Finito il liceo, David frequentò il Central Bible College di Springfield in Missouri, per nove mesi. Quando rientrava a casa per i fine-settimana o per le vacanze, occupava i pulpiti vacanti delle comunità vicine oppure si dava da fare in diverse maniere per guadagnarsi qualche soldo. Non era capace di trasformarsi nel più galante dei cavalieri: questo proprio no.
Senza dubbio le punzecchiature di mio padre e il suo aperto incoraggiamento a guardarmi intorno alla ricerca di altre prospettive mi spinsero ad accettare il solo altro appuntamento del quale mi ricordi. Era estate e David era appena tornato dalla scuola di teologia. Il suo rivale era un giovane dabbene, premuroso e benestante, il cui unico ovvio inconveniente consisteva nel non essere David. Tuttavia egli ebbe, senza saperlo, una virtù: quella di rendere Mr. Wilkerson improvvisamente attento. Ero giunta alla conclusione che David desse il nostro rapporto un po’ troppo per scontato. La sera dell’appuntamento con quel nuovo cavaliere vidi il vecchio macinino verde di David fare un’infinità di giri intorno al nostro isolato. Per la verità non è che fossi gran che soddisfatta della serata, ma mi ero perfidamente divertita a osservare la stizza di David.
Il Natale dopo, David e io ci fidanzammo ufficialmente. David, con quello che aveva guadagnato presso i magazzini Hawkins e come venditore di automobili usate, aveva racimolato abbastanza denaro per comprarmi un piccolo diamante solitario come strenna natalizia. Il mio sogno, iniziato quasi otto anni prima, si stava attuando. Sarei diventata la moglie di David. Decidemmo di sposarci in giugno.

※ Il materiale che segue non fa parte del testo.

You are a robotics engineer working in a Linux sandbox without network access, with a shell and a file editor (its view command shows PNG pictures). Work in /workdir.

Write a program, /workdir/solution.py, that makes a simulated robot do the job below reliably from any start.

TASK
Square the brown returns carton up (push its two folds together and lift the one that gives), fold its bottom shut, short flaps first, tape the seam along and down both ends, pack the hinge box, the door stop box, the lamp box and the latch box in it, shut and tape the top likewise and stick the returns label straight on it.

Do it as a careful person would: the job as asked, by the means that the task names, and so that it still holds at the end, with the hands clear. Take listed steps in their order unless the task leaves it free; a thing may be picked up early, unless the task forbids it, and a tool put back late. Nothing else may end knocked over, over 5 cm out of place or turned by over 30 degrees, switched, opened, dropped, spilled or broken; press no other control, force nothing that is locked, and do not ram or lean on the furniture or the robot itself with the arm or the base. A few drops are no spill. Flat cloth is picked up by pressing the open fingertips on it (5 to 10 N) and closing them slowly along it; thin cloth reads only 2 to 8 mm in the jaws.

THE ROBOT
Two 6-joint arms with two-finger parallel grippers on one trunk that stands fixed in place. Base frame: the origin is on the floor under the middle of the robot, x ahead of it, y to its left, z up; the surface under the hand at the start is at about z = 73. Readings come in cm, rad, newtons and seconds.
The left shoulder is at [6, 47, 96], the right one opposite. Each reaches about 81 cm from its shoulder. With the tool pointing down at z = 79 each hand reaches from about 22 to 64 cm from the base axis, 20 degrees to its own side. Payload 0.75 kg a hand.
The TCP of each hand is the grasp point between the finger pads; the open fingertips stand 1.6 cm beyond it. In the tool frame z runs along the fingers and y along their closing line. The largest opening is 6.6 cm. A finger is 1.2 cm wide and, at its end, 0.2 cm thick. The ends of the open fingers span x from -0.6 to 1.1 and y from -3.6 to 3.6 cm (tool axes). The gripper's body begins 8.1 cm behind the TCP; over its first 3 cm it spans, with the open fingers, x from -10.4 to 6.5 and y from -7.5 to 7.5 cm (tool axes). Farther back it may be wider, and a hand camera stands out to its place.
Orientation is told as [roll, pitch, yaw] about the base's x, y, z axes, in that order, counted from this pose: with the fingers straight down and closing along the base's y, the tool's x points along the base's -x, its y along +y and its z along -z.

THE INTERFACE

Dopo aver terminato gli studi, io avevo cominciato a lavorare in fabbrica nella vicina Wilkinsburg; risparmiavo ogni centesimo per l’abito da sposa. David metteva da parte il denaro che racimolava con le sue predicazioni durante i fine-settimana e le vacanze e con i lavori part-time che riusciva a fare. Naturalmente non ci rimaneva molto tempo da passare insieme, perciò io incominciai ad accompagnare David alle funzioni della domenica per stargli vicina almeno durante i viaggi di andata e ritorno dalla città dove egli predicava. Si può dire che, prima del matrimonio, i soli momenti d’intimità siano stati quelli dei nostri viaggi domenicali.
Adesso mi chiedo se mi fosse mai passato per la mente che avrei dovuto imparare un mucchio di cose in vista del matrimonio. David e io eravamo praticamente cresciuti insieme e ci eravamo decisi a sposarci ancora liceali, ma i nostri appuntamenti avevano quasi sempre avuto luogo alla presenza di altre persone. Quantunque sapessi che David era un uomo tenero e affettuoso, durante il nostro fidanzamento non si era mai presentata l’occasione di andare oltre al tenersi per mano. Da mia madre avevo imparato molte cose importanti, tranne però l’educazione sessuale. Ero quindi una giovane donna ingenua e per niente informata, pur essendo nella seconda metà del ventesimo secolo. David ne sapeva solo poco di più. Eravamo innamorati, ma mantenemmo un rapporto rispettoso fino al giorno del nostro matrimonio.
Inoltre mi chiedo se avessi la pur minima idea di quanto avrei dovuto crescere nel futuro. La vita con un predicatore di campagna doveva sembrare sicura e senza imprevisti. Come potevo immaginarmi la chiamata che quest’uomo avrebbe ricevuto? Come potevo supporre fino a che punto sarei stata costretta ad assumere nuovi ruoli e a intravvedere nuove vie spirituali? Sapevo solo che stavo per sposare un pastore e che il mio compito consisteva nel condividere la vita di David.